A serious issue which must be addressed is accountability. We are increasingly being faced with the dilemma of having to stop atrocities being committed and seeking avenues for the peaceful settlement of conflicts on the one hand, while needing to hold accountable and punish the perpetrators of human rights violations, on the other. To grant amnesty to the authors of the most atrocious crimes for the sake of peace and reconciliation may be tempting but it contradicts the purpose and principles of the UN Charter as well as internationally observed principles and standards. For these reasons, the recommendations in the Secretary General’s report on enforcing accountability for war crimes and on measures to deter and contain those guilty of egregious human rights violations are especially important.

I wish to commend the Security Council for having established the two ad hoc tribunals for the former Yugoslavia and Rwanda. I warmly welcome the adoption of the Statute of the International Criminal Court providing jurisdiction over the three core crimes of genocide, crimes against humanity and war crimes. We must move forward now and ensure that our collective support for the establishment of an effective International Criminal Court, will, through the speedy ratification of its Statute, be a significant milestone in the struggle to strengthen respect for human rights and humanitarian and refugee law.

Mr. President,

The best protection for civilians in armed conflict is prevention. By addressing the root causes of conflict and seeking to defuse tensions, the atrocities and violations of fundamental rights committed during armed conflict can be prevented. The major building blocks for peacebuilding and reconciliation are good governance, the rule of law, respect for human rights, a strong civil society, and institutions which can guarantee an environment conducive to stability and peace.

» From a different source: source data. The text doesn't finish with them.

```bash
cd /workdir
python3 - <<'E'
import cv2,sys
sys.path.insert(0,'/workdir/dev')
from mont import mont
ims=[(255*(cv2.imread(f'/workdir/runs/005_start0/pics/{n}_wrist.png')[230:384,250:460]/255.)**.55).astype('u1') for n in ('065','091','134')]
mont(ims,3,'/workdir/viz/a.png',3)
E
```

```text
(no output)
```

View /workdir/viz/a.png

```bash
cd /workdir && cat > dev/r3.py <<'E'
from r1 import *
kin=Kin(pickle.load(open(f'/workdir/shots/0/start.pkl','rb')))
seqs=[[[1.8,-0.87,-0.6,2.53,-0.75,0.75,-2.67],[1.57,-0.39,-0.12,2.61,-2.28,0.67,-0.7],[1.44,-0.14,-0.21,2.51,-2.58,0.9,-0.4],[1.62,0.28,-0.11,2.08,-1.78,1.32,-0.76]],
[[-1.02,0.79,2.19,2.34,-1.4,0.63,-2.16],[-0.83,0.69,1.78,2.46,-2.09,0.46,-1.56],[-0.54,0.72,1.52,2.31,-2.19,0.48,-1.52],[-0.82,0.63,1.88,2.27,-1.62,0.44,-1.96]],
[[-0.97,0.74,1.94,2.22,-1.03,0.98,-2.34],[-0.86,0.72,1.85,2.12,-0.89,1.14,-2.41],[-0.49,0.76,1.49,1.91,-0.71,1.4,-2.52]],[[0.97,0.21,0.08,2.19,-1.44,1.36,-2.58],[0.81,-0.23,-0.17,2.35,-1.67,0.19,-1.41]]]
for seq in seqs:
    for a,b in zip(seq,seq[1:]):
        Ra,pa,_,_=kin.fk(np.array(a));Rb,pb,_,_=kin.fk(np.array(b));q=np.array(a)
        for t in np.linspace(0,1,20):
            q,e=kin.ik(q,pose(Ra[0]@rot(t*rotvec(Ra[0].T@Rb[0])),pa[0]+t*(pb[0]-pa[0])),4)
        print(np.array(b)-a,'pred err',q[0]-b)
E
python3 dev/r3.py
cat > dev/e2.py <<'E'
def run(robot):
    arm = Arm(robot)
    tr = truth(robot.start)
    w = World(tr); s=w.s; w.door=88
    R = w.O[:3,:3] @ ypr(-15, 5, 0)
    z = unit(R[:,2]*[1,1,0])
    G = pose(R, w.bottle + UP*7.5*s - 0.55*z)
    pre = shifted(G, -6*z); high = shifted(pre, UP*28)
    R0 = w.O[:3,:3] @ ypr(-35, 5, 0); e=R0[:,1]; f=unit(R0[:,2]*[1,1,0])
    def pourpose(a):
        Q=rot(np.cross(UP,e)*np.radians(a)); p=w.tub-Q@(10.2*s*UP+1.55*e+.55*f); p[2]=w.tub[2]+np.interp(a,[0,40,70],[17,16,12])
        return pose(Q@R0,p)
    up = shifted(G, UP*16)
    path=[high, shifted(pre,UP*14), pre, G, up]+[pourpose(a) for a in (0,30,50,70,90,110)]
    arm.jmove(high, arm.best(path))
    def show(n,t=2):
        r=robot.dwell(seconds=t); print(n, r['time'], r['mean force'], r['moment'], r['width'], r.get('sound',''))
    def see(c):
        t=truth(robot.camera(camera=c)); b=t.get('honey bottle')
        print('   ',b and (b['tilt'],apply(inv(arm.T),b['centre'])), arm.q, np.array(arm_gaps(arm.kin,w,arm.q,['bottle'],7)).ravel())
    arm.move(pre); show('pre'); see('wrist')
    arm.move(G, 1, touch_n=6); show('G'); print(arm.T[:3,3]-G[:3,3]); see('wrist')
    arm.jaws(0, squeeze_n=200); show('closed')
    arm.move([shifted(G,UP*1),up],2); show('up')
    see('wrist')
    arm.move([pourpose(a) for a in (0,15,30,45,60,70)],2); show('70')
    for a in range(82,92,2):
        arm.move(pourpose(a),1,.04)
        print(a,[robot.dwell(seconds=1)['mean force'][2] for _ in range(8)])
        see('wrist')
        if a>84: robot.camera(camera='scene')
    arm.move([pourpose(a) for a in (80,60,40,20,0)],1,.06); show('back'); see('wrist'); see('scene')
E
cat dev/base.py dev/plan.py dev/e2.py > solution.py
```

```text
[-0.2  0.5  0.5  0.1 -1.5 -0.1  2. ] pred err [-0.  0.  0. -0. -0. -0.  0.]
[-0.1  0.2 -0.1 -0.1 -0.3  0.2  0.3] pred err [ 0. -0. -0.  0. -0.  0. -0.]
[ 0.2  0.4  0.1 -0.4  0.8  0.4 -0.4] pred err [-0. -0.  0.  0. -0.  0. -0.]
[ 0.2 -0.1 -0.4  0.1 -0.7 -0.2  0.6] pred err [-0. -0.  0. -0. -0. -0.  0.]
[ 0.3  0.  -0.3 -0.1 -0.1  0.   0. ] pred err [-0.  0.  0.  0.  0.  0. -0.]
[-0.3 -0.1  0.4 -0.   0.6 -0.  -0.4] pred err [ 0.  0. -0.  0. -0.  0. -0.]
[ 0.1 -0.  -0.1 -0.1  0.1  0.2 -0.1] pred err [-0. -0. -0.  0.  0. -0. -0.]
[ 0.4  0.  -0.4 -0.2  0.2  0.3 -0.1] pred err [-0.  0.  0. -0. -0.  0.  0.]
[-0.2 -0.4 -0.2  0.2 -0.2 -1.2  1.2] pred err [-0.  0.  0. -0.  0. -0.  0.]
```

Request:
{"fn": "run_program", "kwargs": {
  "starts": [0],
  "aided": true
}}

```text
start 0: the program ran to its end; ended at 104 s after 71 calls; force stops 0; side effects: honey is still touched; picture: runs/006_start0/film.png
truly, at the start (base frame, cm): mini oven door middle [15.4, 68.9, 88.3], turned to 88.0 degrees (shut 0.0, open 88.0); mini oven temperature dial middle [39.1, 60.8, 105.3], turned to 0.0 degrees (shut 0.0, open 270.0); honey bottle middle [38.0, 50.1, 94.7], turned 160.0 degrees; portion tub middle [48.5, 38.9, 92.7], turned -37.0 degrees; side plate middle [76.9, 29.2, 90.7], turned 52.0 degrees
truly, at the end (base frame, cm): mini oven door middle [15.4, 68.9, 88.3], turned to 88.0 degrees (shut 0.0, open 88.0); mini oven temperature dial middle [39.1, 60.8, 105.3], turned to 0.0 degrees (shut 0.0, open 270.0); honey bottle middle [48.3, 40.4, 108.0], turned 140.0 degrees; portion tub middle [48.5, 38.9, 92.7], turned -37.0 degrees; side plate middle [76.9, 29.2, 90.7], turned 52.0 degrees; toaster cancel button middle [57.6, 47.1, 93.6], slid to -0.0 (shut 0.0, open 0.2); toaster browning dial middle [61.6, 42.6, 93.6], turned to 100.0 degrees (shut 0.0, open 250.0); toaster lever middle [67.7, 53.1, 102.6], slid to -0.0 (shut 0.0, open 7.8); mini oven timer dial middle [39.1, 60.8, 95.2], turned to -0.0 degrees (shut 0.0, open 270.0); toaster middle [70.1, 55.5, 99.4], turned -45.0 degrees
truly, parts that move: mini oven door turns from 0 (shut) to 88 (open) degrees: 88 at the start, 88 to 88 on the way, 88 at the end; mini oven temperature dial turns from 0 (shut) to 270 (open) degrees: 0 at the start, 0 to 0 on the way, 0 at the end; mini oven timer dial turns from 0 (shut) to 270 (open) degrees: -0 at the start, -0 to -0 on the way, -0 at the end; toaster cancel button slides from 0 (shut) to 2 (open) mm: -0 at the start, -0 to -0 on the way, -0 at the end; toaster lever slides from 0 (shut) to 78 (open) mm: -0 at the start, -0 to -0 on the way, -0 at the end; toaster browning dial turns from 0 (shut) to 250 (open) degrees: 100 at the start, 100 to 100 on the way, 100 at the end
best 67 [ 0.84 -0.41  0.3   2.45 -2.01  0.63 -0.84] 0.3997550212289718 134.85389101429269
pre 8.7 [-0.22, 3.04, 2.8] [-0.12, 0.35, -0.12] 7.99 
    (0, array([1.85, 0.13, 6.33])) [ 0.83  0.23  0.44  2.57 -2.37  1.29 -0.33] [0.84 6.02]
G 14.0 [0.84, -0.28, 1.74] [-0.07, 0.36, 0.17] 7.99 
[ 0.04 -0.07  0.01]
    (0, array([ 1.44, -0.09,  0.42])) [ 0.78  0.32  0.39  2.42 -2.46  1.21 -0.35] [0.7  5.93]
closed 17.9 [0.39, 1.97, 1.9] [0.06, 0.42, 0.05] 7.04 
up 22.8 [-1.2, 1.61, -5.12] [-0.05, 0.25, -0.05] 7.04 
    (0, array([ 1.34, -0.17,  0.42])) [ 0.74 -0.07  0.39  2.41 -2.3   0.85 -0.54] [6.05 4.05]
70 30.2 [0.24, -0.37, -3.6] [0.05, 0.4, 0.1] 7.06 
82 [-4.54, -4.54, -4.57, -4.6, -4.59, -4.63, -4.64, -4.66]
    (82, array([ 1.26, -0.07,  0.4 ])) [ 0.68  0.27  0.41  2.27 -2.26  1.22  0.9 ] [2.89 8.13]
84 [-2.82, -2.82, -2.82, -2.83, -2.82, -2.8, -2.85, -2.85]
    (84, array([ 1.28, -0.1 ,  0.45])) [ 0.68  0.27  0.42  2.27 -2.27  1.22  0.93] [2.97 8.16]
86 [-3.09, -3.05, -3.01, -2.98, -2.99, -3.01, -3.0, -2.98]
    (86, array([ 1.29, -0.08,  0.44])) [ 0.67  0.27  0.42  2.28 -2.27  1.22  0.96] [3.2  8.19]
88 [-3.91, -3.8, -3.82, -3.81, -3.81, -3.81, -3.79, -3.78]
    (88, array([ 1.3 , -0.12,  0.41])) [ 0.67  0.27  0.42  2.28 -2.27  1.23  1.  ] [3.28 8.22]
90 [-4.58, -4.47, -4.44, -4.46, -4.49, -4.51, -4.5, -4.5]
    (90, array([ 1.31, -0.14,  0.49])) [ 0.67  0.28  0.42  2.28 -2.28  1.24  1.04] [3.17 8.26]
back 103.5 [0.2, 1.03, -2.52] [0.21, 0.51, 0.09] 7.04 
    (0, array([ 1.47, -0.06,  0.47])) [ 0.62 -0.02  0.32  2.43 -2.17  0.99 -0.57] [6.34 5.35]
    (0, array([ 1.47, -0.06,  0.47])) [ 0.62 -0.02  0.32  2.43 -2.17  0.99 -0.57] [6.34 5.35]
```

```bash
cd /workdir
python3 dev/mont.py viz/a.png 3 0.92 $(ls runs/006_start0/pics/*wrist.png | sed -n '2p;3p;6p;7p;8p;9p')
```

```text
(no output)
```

The Security Council has a vital role to play, both at the prevention stage and, should that fail, in the deployment of peacekeepers to minimise the impact of conflict on civilians. I welcome the fact that the Security Council is looking to adapt its methods of work to focus on the goal of better protecting individuals in the face of this formidable challenge.

After reading the Secretary General’s report, and hearing his presentation of today, nobody could any longer complain that they did not realise how bad the situation facing civilians in today’s armed conflicts was. It should be our collective goal to implement the recommendations of the report and so develop enforceable mechanisms for the protection of civilians in armed conflict. This is the only way we will deliver on our promises to guarantee a life of respect, dignity and human rights for all.